The president of the Durham Convention & Visitors Bureau, Shelly Green, said Durham has fewer hotel rooms than most cities its size, fewer even than cities like it in North Carolina.

It also has a track record of being able to expand the market. "Looking at our history over the last 15 years, when new hotels have been built we've been able to generate additional demand that fills those rooms," Green said.

Meanwhile, Greenfire partner Steve Mangano said the firm is taking its price cues from potential competitors like the Siena and Franklin hotels in Chapel Hill and the Washington Duke Inn here in Durham.

City officials stressed that no public money will go into the project unless Greenfire delivers an operational hotel by midsummer 2013.

Monday's vote set the stage for an additional debate by County Commissioners, who have been asked to chip in another $1 million.

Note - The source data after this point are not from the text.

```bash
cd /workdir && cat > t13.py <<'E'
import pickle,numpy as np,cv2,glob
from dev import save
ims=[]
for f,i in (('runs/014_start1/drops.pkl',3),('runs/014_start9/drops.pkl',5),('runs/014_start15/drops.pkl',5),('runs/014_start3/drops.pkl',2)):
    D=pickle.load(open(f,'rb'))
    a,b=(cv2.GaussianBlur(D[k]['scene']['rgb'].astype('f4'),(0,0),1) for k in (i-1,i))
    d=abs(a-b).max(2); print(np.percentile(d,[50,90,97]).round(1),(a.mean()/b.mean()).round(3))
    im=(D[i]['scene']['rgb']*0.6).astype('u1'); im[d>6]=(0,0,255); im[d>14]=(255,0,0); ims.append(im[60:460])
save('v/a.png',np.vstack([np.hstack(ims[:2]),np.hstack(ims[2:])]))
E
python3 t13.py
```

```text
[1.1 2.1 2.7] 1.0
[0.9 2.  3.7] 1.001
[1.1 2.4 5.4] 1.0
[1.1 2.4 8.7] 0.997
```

The balance of the project's financing relies on private equity, an assortment of state and federal tax credits and $25 million in so-called "recovery zone" bonds authorized by last year's federal economic-stimulus bill.

City Finance Director David Boyd said the recovery bonds didn't place any public money at risk. The stimulus bill merely authorized the feds in some cases to allow developers to sell tax-exempt debt to investors, just as local governments do.

Greenfire will still be responsible for paying back the recovery bonds. Boyd estimated its annual debt payments would clock in around $2.5 million, and last for up to 22 years.